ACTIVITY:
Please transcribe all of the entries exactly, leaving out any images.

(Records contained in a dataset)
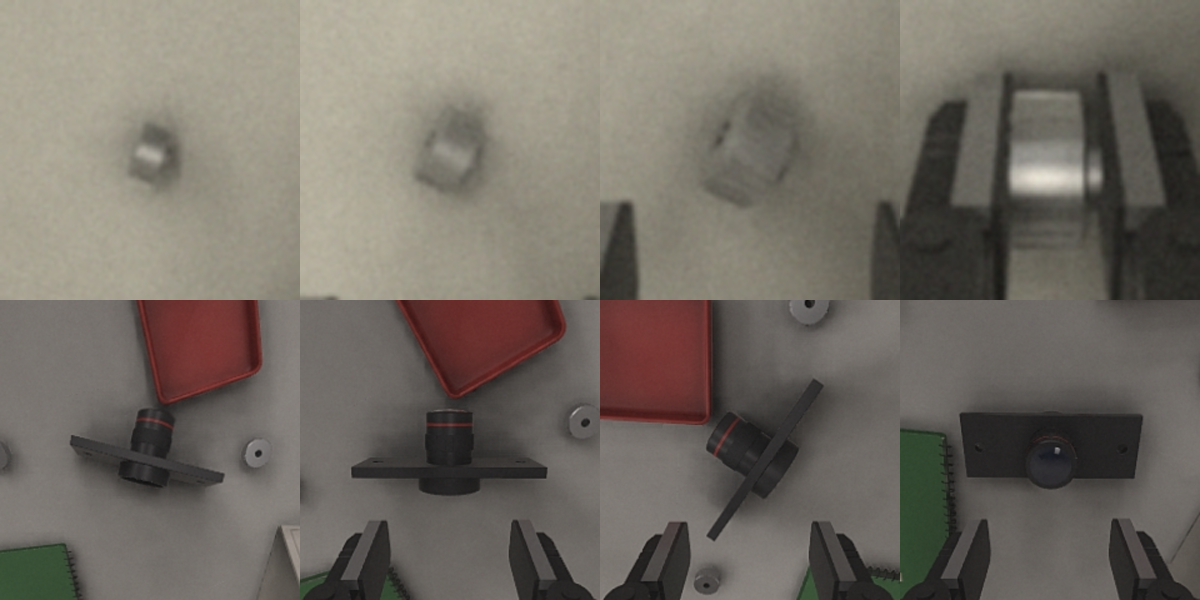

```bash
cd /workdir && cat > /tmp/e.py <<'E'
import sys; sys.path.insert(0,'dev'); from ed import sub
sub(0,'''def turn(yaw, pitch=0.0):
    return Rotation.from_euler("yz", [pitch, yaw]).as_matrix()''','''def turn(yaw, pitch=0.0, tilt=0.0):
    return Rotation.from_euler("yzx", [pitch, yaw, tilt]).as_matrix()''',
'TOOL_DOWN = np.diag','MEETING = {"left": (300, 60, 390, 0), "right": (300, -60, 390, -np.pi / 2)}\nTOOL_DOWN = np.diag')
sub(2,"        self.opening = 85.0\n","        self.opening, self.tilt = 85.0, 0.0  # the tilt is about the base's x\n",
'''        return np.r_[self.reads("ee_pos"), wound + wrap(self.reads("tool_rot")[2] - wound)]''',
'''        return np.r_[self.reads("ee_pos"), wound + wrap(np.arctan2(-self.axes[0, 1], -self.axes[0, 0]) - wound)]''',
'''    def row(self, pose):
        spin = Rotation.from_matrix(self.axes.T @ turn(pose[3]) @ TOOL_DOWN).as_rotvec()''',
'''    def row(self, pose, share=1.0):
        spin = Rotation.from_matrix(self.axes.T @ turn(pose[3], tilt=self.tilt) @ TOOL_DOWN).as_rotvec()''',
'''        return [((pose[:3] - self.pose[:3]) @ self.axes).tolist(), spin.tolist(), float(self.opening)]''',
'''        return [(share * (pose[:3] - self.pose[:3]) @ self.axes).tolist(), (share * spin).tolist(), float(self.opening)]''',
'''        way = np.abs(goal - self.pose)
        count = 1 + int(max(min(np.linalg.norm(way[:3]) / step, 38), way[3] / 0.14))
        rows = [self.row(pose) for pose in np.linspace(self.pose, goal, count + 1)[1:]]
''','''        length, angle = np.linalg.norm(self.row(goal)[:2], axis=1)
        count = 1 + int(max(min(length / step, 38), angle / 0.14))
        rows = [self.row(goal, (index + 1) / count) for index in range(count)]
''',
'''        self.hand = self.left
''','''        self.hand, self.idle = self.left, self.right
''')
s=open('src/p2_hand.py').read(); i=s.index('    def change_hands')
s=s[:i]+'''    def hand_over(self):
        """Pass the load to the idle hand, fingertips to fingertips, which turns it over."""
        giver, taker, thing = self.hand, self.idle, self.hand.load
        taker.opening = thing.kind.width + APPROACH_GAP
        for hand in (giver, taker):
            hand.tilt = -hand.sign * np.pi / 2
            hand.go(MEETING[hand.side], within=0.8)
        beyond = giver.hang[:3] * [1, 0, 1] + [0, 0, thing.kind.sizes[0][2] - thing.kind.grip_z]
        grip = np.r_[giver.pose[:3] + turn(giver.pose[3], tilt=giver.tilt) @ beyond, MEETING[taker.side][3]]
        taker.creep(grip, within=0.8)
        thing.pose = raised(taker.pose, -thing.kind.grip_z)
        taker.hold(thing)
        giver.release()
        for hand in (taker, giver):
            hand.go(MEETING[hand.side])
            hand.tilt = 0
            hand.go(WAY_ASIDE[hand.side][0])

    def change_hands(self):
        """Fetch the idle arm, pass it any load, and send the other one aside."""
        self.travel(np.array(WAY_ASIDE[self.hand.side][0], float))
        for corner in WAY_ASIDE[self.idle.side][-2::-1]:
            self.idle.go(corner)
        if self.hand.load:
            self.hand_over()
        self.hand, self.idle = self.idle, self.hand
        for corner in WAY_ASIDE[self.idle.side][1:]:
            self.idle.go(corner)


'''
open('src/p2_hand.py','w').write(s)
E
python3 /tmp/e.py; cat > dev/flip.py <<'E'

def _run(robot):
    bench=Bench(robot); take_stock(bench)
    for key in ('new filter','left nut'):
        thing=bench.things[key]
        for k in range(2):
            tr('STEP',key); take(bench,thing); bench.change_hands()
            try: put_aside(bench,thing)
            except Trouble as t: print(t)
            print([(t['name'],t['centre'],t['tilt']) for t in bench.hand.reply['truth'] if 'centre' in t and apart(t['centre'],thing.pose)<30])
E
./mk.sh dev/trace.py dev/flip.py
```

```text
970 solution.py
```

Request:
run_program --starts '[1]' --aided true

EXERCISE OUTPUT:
```bash
cd /workdir && cat > /tmp/e.py <<'E'
import sys; sys.path.insert(0,'dev'); from ed import sub
sub(0,'''def turn(yaw, pitch=0.0):
    return Rotation.from_euler("yz", [pitch, yaw]).as_matrix()''','''def turn(yaw, pitch=0.0, tilt=0.0):
    return Rotation.from_euler("yzx", [pitch, yaw, tilt]).as_matrix()''',
'TOOL_DOWN = np.diag','MEETING = {"left": (300, 60, 390, 0), "right": (300, -60, 390, -np.pi / 2)}\nTOOL_DOWN = np.diag')
sub(2,"        self.opening = 85.0\n","        self.opening, self.tilt = 85.0, 0.0  # the tilt is about the base's x\n",
'''        return np.r_[self.reads("ee_pos"), wound + wrap(self.reads("tool_rot")[2] - wound)]''',
'''        return np.r_[self.reads("ee_pos"), wound + wrap(np.arctan2(-self.axes[0, 1], -self.axes[0, 0]) - wound)]''',
'''    def row(self, pose):
        spin = Rotation.from_matrix(self.axes.T @ turn(pose[3]) @ TOOL_DOWN).as_rotvec()''',
'''    def row(self, pose, share=1.0):
        spin = Rotation.from_matrix(self.axes.T @ turn(pose[3], tilt=self.tilt) @ TOOL_DOWN).as_rotvec()''',
'''        return [((pose[:3] - self.pose[:3]) @ self.axes).tolist(), spin.tolist(), float(self.opening)]''',
'''        return [(share * (pose[:3] - self.pose[:3]) @ self.axes).tolist(), (share * spin).tolist(), float(self.opening)]''',
'''        way = np.abs(goal - self.pose)
        count = 1 + int(max(min(np.linalg.norm(way[:3]) / step, 38), way[3] / 0.14))
        rows = [self.row(pose) for pose in np.linspace(self.pose, goal, count + 1)[1:]]
''','''        length, angle = np.linalg.norm(self.row(goal)[:2], axis=1)
        count = 1 + int(max(min(length / step, 38), angle / 0.14))
        rows = [self.row(goal, (index + 1) / count) for index in range(count)]
''',
'''        self.hand = self.left
''','''        self.hand, self.idle = self.left, self.right
''')
s=open('src/p2_hand.py').read(); i=s.index('    def change_hands')
s=s[:i]+'''    def hand_over(self):
        """Pass the load to the idle hand, fingertips to fingertips, which turns it over."""
        giver, taker, thing = self.hand, self.idle, self.hand.load
        taker.opening = thing.kind.width + APPROACH_GAP
        for hand in (giver, taker):
            hand.tilt = -hand.sign * np.pi / 2
            hand.go(MEETING[hand.side], within=0.8)
        beyond = giver.hang[:3] * [1, 0, 1] + [0, 0, thing.kind.sizes[0][2] - thing.kind.grip_z]
        grip = np.r_[giver.pose[:3] + turn(giver.pose[3], tilt=giver.tilt) @ beyond, MEETING[taker.side][3]]
        taker.creep(grip, within=0.8)
        thing.pose = raised(taker.pose, -thing.kind.grip_z)
        taker.hold(thing)
        giver.release()
        for hand in (taker, giver):
            hand.go(MEETING[hand.side])
            hand.tilt = 0
            hand.go(WAY_ASIDE[hand.side][0])

    def change_hands(self):
        """Fetch the idle arm, pass it any load, and send the other one aside."""
        self.travel(np.array(WAY_ASIDE[self.hand.side][0], float))
        for corner in WAY_ASIDE[self.idle.side][-2::-1]:
            self.idle.go(corner)
        if self.hand.load:
            self.hand_over()
        self.hand, self.idle = self.idle, self.hand
        for corner in WAY_ASIDE[self.idle.side][1:]:
            self.idle.go(corner)


'''
open('src/p2_hand.py','w').write(s)
E
python3 /tmp/e.py; cat > dev/flip.py <<'E'

def _run(robot):
    bench=Bench(robot); take_stock(bench)
    for key in ('new filter','left nut'):
        thing=bench.things[key]
        for k in range(2):
            tr('STEP',key); take(bench,thing); bench.change_hands()
            try: put_aside(bench,thing)
            except Trouble as t: print(t)
            print([(t['name'],t['centre'],t['tilt']) for t in bench.hand.reply['truth'] if 'centre' in t and apart(t['centre'],thing.pose)<30])
E
./mk.sh dev/trace.py dev/flip.py
```

```text
970 solution.py
```

Request:
run_program --starts '[1]' --aided true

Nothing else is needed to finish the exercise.